Spanyol menjuarai Piala Dunia 2026 melalui penguasaan ruang, pressing dan pendekatan berbasis data. Seberapa jauh sains dan AI bekerja di balik taktik La Roja? (Cak AT)

Catatan Cak AT:

Sejarah mencatat, Spanyol menjuarai Piala Dunia 2026 menundukkan Argentina 1:0 di final. Kita tak tahu persis apa yang dilakukan pelatih Spanyol, Luis de la Fuente, sehingga membuat Argentina mati kutu. Saya hanya menduga, barangkali Lionel Messi sudah dipelajari Spanyol jauh sebelum ia menginjak rumput stadion final.

Bukan hanya melalui rekaman bagaimana kaki kiri Messi memperlakukan bola, melainkan juga lewat ribuan informasi.
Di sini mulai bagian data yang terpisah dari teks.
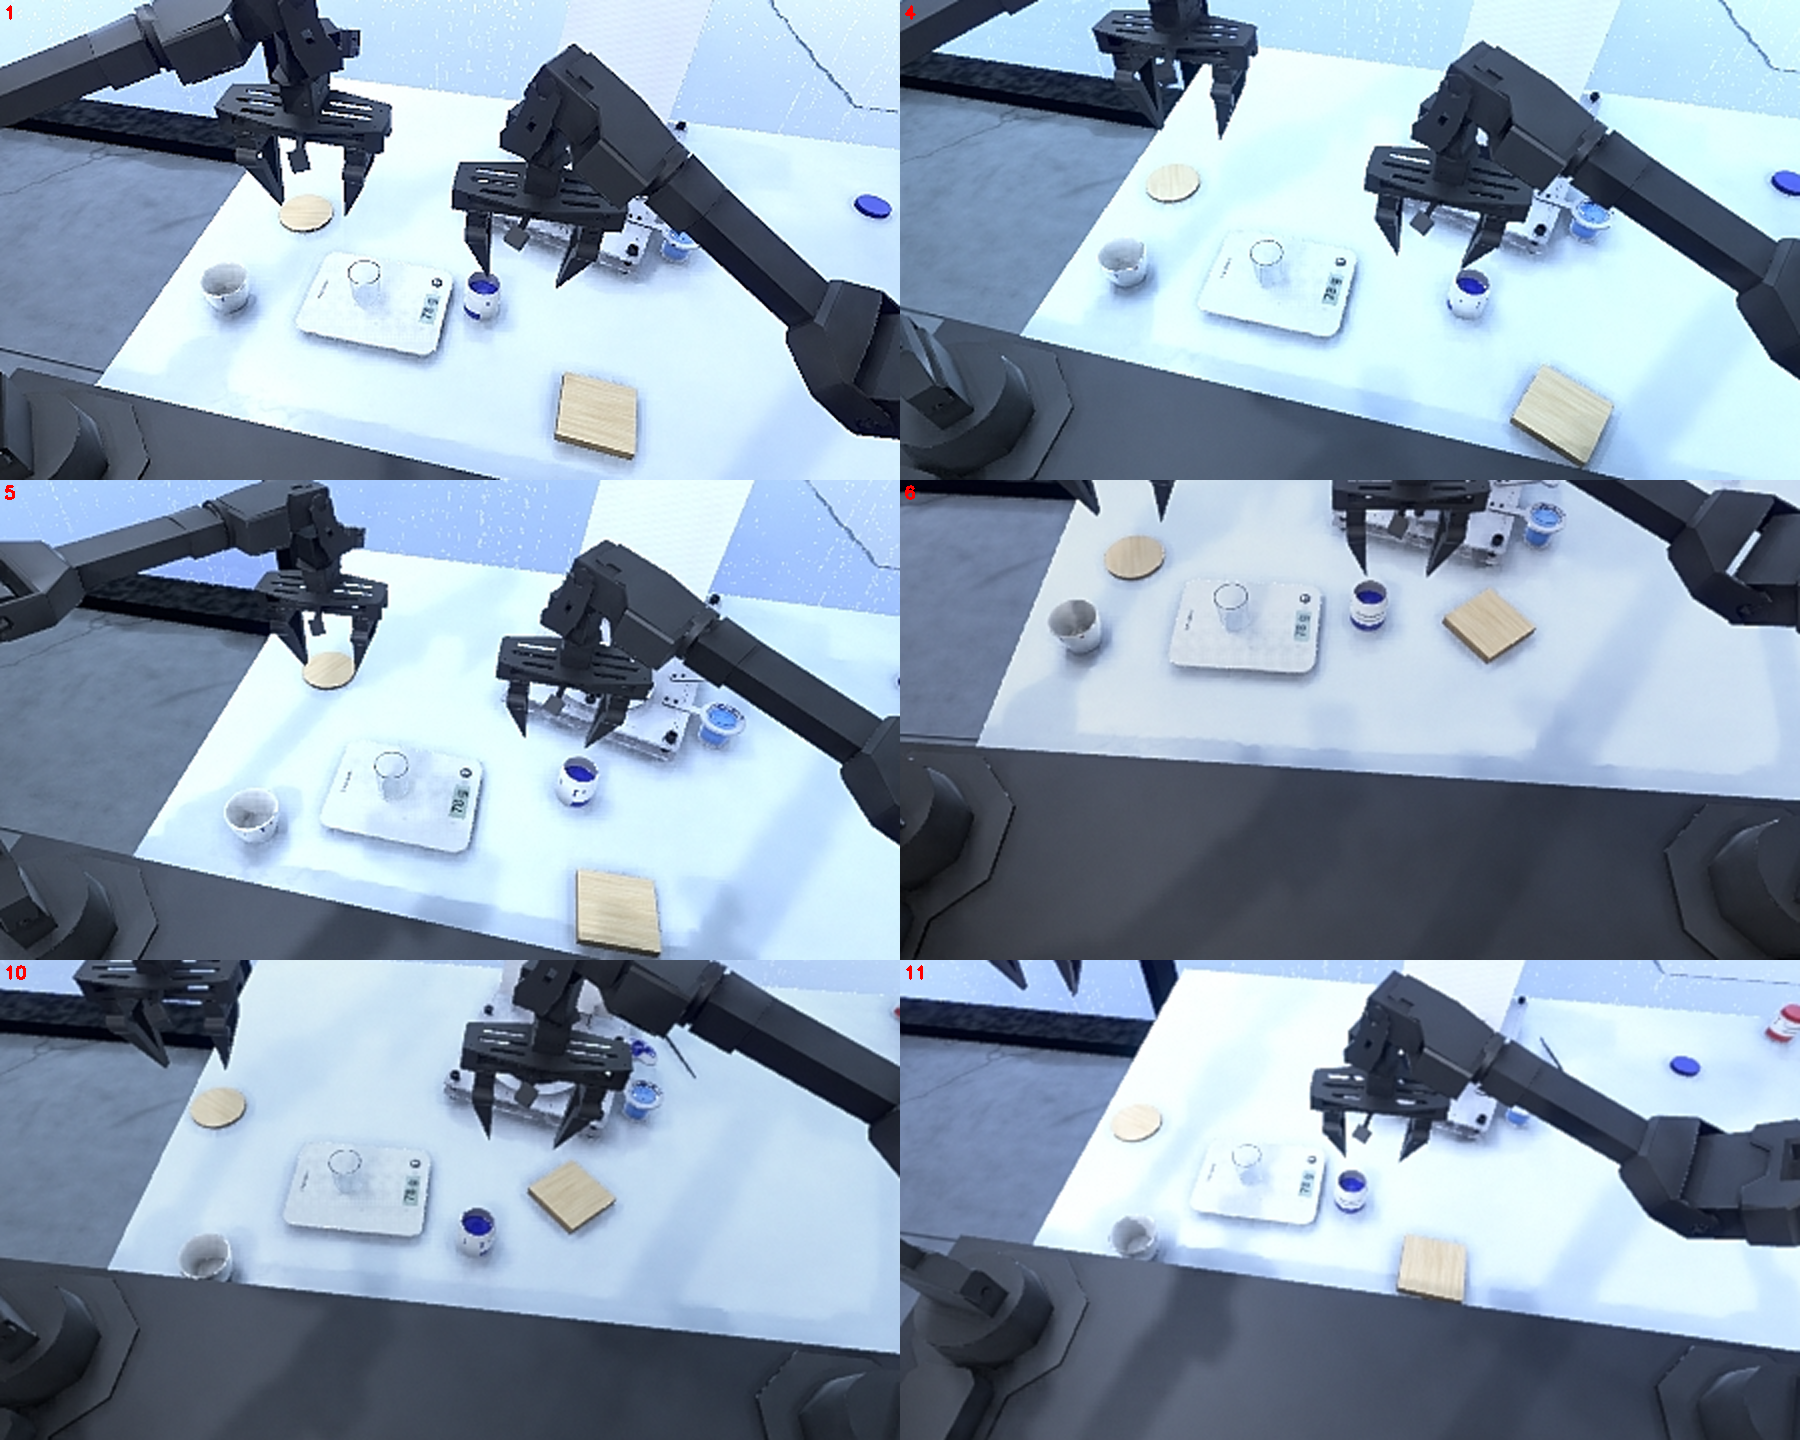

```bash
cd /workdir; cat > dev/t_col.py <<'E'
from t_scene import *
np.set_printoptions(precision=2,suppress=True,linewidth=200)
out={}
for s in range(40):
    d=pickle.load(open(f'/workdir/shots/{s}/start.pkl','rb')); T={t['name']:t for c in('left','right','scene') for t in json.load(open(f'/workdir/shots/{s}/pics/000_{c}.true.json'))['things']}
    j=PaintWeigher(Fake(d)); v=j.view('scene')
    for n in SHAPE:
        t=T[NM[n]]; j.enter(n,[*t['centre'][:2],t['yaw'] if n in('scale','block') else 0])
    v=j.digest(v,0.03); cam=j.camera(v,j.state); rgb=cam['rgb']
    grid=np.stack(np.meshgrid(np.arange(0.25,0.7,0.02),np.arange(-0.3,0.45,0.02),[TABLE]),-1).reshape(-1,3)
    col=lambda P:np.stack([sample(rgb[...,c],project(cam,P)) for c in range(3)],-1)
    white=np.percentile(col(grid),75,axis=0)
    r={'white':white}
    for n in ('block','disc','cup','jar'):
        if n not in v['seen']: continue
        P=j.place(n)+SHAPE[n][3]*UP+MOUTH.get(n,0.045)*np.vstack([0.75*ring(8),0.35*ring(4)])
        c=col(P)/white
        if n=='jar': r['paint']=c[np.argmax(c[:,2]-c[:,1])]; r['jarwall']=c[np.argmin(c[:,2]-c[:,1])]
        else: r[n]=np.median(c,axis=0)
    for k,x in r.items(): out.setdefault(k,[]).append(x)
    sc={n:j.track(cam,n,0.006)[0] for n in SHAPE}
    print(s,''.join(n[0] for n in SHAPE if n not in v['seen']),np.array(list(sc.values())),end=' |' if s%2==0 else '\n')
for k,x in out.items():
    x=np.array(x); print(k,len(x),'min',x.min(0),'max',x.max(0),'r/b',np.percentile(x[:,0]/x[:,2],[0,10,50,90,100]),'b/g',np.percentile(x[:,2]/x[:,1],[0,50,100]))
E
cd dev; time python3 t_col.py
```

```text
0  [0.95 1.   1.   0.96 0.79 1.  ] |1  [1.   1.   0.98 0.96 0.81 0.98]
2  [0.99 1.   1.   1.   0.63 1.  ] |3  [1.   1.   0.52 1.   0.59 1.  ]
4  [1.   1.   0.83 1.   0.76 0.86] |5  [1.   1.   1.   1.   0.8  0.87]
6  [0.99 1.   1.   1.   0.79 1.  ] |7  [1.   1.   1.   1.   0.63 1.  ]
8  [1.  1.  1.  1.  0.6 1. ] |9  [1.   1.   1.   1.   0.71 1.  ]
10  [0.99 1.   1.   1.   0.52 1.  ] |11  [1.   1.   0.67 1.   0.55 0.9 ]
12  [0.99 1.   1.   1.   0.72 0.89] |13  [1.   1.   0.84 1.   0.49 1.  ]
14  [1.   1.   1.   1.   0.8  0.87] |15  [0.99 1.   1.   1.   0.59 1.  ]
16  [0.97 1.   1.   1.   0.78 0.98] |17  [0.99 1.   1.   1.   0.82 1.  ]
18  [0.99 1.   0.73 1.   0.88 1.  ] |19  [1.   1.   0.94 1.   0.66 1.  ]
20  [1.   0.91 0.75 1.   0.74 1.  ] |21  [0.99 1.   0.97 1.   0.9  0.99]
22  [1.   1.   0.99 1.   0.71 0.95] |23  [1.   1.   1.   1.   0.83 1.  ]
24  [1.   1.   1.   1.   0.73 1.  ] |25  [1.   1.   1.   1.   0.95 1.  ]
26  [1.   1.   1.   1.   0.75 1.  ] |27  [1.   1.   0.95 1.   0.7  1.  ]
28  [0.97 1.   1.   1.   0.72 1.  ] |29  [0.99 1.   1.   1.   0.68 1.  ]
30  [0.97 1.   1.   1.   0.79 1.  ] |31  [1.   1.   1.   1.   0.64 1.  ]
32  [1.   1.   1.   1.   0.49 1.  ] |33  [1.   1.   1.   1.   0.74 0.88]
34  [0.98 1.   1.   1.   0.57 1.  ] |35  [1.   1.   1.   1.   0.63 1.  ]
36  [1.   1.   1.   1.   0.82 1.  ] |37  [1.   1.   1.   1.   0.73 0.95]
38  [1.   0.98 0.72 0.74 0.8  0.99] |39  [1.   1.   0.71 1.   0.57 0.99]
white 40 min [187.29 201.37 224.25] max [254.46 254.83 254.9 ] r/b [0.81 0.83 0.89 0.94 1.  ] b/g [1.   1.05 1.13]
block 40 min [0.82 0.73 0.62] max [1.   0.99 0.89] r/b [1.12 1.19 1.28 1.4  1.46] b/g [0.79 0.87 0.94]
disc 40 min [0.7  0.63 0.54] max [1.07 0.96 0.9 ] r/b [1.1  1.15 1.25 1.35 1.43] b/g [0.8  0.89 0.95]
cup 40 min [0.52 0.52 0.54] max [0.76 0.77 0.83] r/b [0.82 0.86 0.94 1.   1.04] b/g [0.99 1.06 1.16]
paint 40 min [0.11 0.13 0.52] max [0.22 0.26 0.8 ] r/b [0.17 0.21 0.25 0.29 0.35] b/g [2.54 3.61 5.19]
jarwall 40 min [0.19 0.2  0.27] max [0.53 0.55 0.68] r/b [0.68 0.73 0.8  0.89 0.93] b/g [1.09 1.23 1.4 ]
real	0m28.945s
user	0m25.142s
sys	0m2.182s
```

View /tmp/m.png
Dipelajari: di ruang mana ia paling sering menerima umpan, ke arah mana tubuhnya menghadap, siapa sasaran operan berikutnya, bagaimana pergerakannya ketika Argentina membangun serangan.

Messi seringkali kehabisan akal, barangkali karena De la Fuente mempelajari persis apa yang terjadi bila jalur distribusi bola kepadanya dipersempit. Saya mengatakan “barangkali”, sebab sampai tulisan ini dibuat belum ada bukti yang dapat dipertanggungjawabkan.

Saya hanya membayangkan bahwa Luis de la Fuente secara khusus menggunakan kecerdasan buatan untuk merancang strategi menghadapi Argentina. Tapi, itu hanya dugaan. Jangan sampai kita terkena penyakit zaman digital: setiap menemukan sesuatu yang canggih, AI segera dituduh sebagai pelakunya.

Yang sudah jelas, sepak bola modern memang telah memindahkan sebagian pekerjaan pelatih dari lapangan hijau ke ruang analisis. Pertandingan kini tidak hanya dibaca dengan mata dan intuisi, tetapi juga melalui kamera, komputer, statistik, video analysis, tracking pemain, heat map, passing network, expected goals atau xG, serta berbagai perangkat untuk menemukan pola yang sulit ditangkap pengamatan biasa.

Kemenangan Spanyol 1-0 atas Argentina setelah perpanjangan waktu dalam final Piala Dunia 2026 menarik dibaca dari sudut itu. Bukan karena kita tahu komputer atau algoritma apa yang digunakan De la Fuente, melainkan karena perjalanan La Roja memperlihatkan cara sebuah tim mempertahankan prinsip permainan sambil terus menyesuaikan penerapannya terhadap persoalan yang mereka hadapi.

Mereka tidak memainkan taktik yang persis sama kepada setiap lawan. Namun, mereka juga tidak berganti identitas setiap menghadapi musuh baru. Filosofinya tetap, sedangkan metode penerapannya berubah. Itulah yang saya sebut sains taktik.